Vice President Mike Pence abruptly canceled a trip earlier this month to a New Hampshire drug treatment facility to avoid meeting an employee there who was under federal investigation for dealing fentanyl, according to a Politico report Monday.
That employee, former NFL offensive lineman Jeff Hatch, who had previously been candid about his own struggles with opioid addiction and substance abuse, pleaded guilty Friday to a lesser charge, court documents show.
Politico reported that "among the problems" preventing Pence from making the July 2 trip to the headquarters of Granite Recovery Centers "was a federal law enforcement probe involving individuals Pence would likely encounter, according to a law enforcement official briefed on the incident."
Pence, who had planned to visit the treatment center to discuss the opioid crisis, never left Washington, D.C., on Air Force Two as planned.
The White House offered virtually no explanation for weeks after the trip was canceled. "You'll know in about two weeks," Trump said at the time. "There was a very interesting problem that they had in New Hampshire."
The vice president's spokeswoman, Alyssa Farah, said at the time that there was "no cause for alarm," but offered no more detail other than to say that "something came up" and kept Pence in Washington.
Even on Monday, Pence was nondescript. "It was a circumstance on the ground in New Hampshire that made our — our trip there no longer appropriate," Pence reportedly told CBS.
Farah did not respond to CNBC's inquiries Monday about why Pence's trip was canceled.
"I am shocked, disappointed, and heartbroken," said Granite Recovery Centers CEO, Eric Spofford, in a statement to CNBC. "Neither me nor anyone at Granite Recovery Centers was aware of Jeff's actions. It was unfortunately a well kept secret."
"I don't condone what he did and I'm incredibly upset. He was terminated immediately," the statement said. "Granite Recovery Centers has over 200 of the most dedicated passionate people that go above and beyond to fight in the mission against addiction every single day. The actions of 1 do not discredit the amazing work they all do."

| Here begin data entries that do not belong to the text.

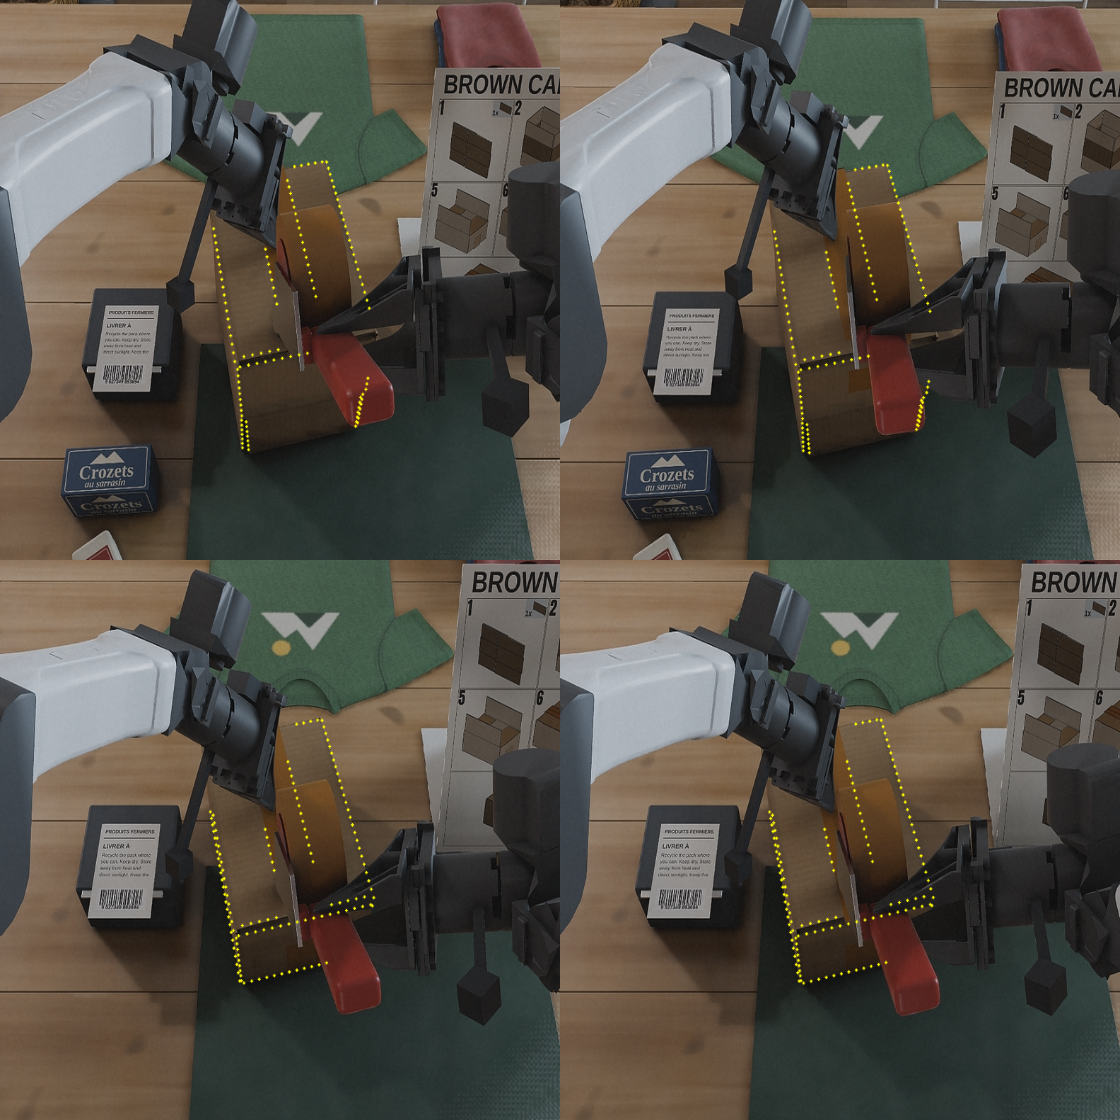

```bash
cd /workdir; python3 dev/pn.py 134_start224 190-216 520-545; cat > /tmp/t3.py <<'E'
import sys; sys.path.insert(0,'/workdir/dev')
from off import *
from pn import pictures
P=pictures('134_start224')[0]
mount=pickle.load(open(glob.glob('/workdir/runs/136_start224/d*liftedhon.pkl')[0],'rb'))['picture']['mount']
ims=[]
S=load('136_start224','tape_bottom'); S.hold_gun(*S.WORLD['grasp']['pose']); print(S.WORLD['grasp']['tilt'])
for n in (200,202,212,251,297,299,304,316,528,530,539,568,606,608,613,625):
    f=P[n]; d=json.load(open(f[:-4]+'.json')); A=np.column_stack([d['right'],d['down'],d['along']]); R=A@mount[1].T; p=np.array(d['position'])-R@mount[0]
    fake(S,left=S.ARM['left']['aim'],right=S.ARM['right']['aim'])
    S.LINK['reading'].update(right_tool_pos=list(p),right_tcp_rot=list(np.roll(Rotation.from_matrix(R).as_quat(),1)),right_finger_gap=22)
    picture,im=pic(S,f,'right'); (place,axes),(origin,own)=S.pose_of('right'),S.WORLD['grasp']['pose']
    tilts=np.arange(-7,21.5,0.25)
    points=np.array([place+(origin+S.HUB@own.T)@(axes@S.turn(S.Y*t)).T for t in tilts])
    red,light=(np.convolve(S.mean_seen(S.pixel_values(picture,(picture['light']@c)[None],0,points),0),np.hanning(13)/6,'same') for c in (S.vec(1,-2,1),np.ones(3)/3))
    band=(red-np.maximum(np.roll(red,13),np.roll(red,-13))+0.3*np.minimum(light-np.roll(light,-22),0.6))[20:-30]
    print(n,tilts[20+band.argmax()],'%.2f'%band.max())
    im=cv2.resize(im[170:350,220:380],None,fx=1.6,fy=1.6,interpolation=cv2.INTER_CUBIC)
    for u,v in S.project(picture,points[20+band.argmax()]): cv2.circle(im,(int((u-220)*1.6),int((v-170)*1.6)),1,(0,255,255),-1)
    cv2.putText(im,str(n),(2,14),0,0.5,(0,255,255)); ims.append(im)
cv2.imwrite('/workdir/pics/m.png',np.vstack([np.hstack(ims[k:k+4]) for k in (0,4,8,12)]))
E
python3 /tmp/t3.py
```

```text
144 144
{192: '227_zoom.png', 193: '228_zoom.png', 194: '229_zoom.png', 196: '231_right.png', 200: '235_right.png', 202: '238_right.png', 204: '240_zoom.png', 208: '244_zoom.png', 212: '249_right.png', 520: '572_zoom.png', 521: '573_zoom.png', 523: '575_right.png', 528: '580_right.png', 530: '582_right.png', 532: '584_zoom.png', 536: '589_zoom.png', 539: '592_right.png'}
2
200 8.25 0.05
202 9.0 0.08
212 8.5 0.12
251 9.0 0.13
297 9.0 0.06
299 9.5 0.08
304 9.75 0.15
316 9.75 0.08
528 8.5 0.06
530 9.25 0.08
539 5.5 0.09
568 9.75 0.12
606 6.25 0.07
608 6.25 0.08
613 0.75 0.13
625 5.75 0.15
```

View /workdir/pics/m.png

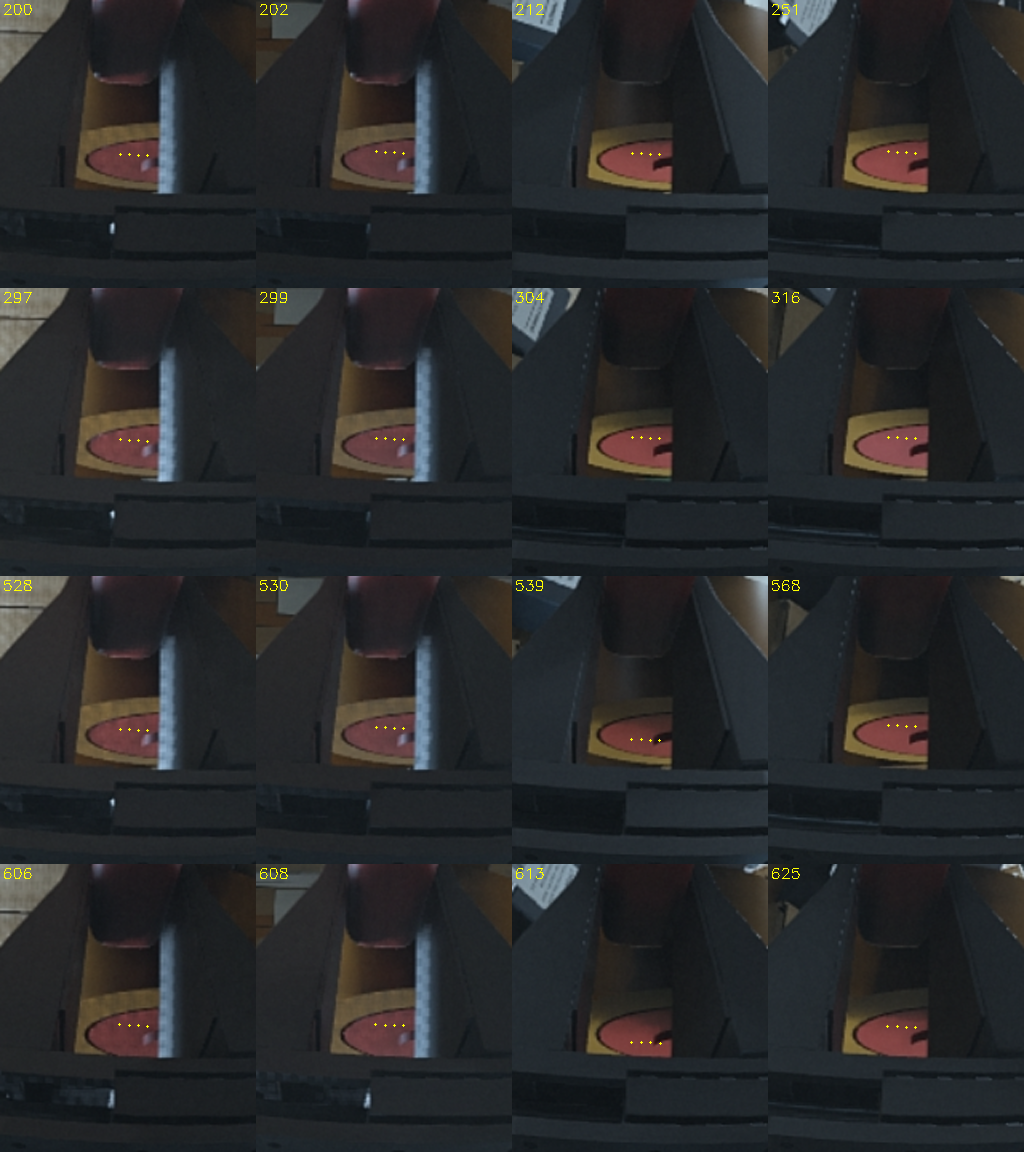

Hatch, 39, spent three seasons in the NFL between 2002 and 2005. The six-foot-six, 302-pound offensive tackle started in four games for the New York Giants, and was also on the roster for the Tampa Bay Buccaneers. He was the chief business development officer at Granite Recovery Centers before his firing.
His lawyer declined to comment.
Hatch acted as a drug courier for sources between New Hampshire and Massachusetts, according to his plea agreement. In July 2017, Hatch arranged via cell phone a pick-up of "approximately 1,500 grams of fentanyl" from a Massachusetts source, the documents show.
Hatch pleaded guilty to one count of using a phone to facilitate a fentanyl deal. He faces a maximum of four years in prison and a maximum fine of $250,000, according to his plea agreement.
Trafficking fentanyl, a Schedule II drug, in quantities over 400 grams holds a mandatory minimum sentence of 10 years in prison under federal law.
In 2017, Hatch discussed his past struggles with substance abuse as part of a panel with Sen. Jeanne Shaheen, D-N.H.
"I remember getting that bottle of pills and on that bottle it said you take one to two [every] four to six hours as needed for pain. And I remembered my experience with other drugs and realized that amount would cure my physical pain, a few more would kill the emotional pain," Hatch reportedly said at that event.
In a statement to CNBC, Shaheen said "Granite Staters seeking recovery from substance use disorders put their trust in Mr. Hatch and it's incredibly disappointing to see how badly that trust was betrayed. He needs to be held accountable."